Магас проигнорировал ремарку.
– Но, благодаря товарищам, у меня теперь небольшая юридическая практика. С твоей помощью появился большой опыт общения с государством на его лающем языке. Здесь я стараюсь переводить его для людей.
– Я, по-твоему, лаю?
– Ну, не обижайся, – был весел Магас, – ты – особая порода. У тебя человеческая голова на собачьем туловище, с тобой можно не только подружиться, но и пообщаться.
– Если ты серьезно настроен попробовать себя где-то в другом месте, я могу…
– Нет, конечно, – мотнул набыченным лбом Магас. – Ты пришел с дружеским визитом? Или с товарищеским?
– Разнарядка провести профилактическую работу по правым и левым группам. Якобы ожидаются провокации на выборах.
– Шулер называет внимательного человека провокатором.
– Какие планы на выборы?
– Голосовать за нашего кандидата, – рапортовал Магас. – Ожидаем получить ноль и семь десятых процента голосов.
– А чего не за коммуниста? Можно набрать двузначный результат, полезно на будущее.
– Наши коммунисты дурно воспитаны Сталиным. Но ничего, мы их переучим.
– Значит, никаких сюрпризов?
– Согласованные митинги, прокламации. Броневики в город вводить пока не планируем.
Хайруллин подался вперед, чтобы быть ближе к лицу Магаса.
– Не бросай ребят на баррикады.
Магас смотрел на него, не теряя дружелюбного выражения. Однако в глазах его был заметен дьявольский задор.
– А разве не чудесно? Двадцатилетние гвардейцы подопрут баррикады с одной стороны, а двадцатилетние революционеры – с другой. Это просто приятельская потасовка! Эх, Рамиль! После сорока у тебя нет никаких идей. Единственное, что остается после тридцати, – вычеркивать написанное и сжигать лишние документы. За что же ты хочешь наказать неравнодушную молодежь? Позволю процитировать себя: «Идите к молодежи, господа! Вот одно единственное, всеспасающее средство. Иначе, ей-богу, вы опоздаете и останетесь без живого дела. Идите к молодежи!» Неплохо?
– Это написал не ты. Хочешь процитирую дальше?
Магас подал восхищенно-нетерпеливый жест.
– Обязательно начинайте учиться на деле: не бойтесь пробных нападений. Они могут, конечно, выродиться в крайность, но это беда завтрашнего дня. Десятки жертв окупятся с лихвой тем, что дадут сотни опытных борцов.

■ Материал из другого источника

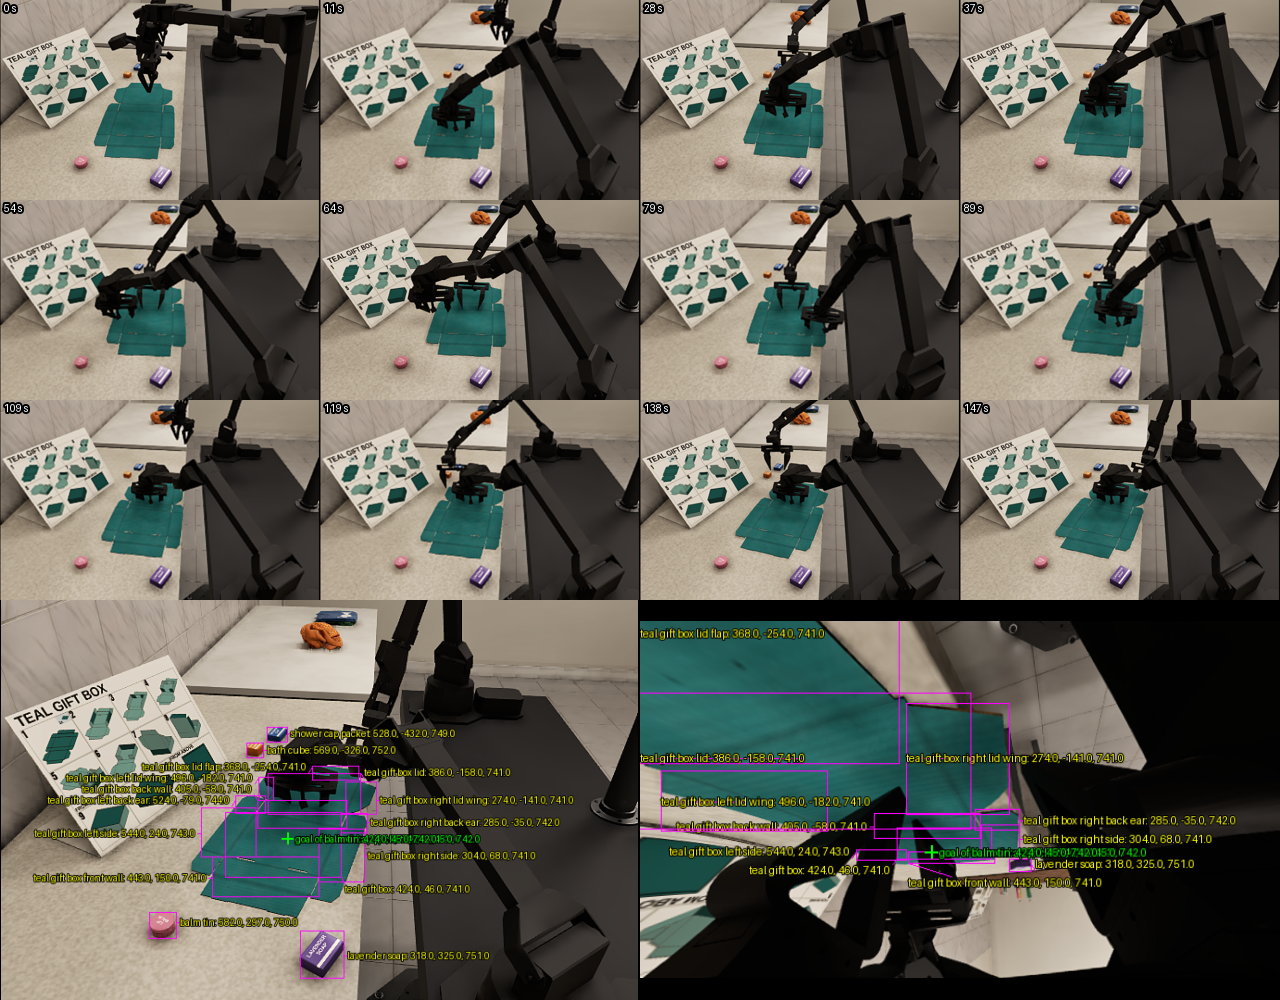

Восторженный облик Магаса слишком явно отслаивался от лица, уже знавшего морщины.
– Наверное, ты был последним на свете коммунистом, способным с ходу цитировать Ленина. Неужели ты вовсе ни во что теперь не веришь?
– Я решил верить в закон.
Ответ снова развеселил Магаса.
– Закон – это такая же форма, а уж у нашего закона даже погоны видны. Часто подчинение ему – признак безответственности. В нем нет ничего святого, чтобы в него верить. По статье за экстремизм можно посадить всю нашу молодежь. Кто в шестнадцать лет не собирался бороться с левиафаном? Старики отчаянно защищаются от неминуемого забвения… Вот, позволь, процитирую; я как раз искал материал для статьи. «Распространение словесное, письменное или печатное идей, которые, не являясь подстрекательством к бунту в вышеозначенном смысле, подвергают сомнению верховную власть или вызывают неуважение к государю или его престолу, наказуемо лишением всех прав состояния и каторжными работами на время от четырех до двенадцати лет». Далее: «За составление и распространение письменных или печатных сочинений и за произнесение публично речей, в коих, хотя и без прямого и явного возбуждения к восстанию против Верховной Власти, усиливаются оспоривать или подвергать сомнению неприкосновенность прав ее, или же дерзостно порицать установленный законами образ правления, виновные в том подвергаются: лишению всех прав состояния и ссылке в каторжную работу на заводах на время от четырех до шести лет».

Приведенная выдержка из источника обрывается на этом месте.